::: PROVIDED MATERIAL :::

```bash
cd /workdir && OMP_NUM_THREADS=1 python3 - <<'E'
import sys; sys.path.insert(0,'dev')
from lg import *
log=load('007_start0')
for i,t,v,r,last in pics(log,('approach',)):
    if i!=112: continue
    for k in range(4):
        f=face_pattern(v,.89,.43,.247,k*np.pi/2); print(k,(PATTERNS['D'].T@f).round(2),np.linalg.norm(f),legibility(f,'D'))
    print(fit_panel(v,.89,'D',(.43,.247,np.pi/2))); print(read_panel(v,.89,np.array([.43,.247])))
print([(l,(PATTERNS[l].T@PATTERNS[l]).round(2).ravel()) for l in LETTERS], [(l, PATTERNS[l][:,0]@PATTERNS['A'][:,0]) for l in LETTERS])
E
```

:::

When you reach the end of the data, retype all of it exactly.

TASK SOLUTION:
```bash
cd /workdir && OMP_NUM_THREADS=1 python3 - <<'E'
import sys; sys.path.insert(0,'dev')
from lg import *
log=load('007_start0')
for i,t,v,r,last in pics(log,('approach',)):
    if i!=112: continue
    for k in range(4):
        f=face_pattern(v,.89,.43,.247,k*np.pi/2); print(k,(PATTERNS['D'].T@f).round(2),np.linalg.norm(f),legibility(f,'D'))
    print(fit_panel(v,.89,'D',(.43,.247,np.pi/2))); print(read_panel(v,.89,np.array([.43,.247])))
print([(l,(PATTERNS[l].T@PATTERNS[l]).round(2).ravel()) for l in LETTERS], [(l, PATTERNS[l][:,0]@PATTERNS['A'][:,0]) for l in LETTERS])
E
```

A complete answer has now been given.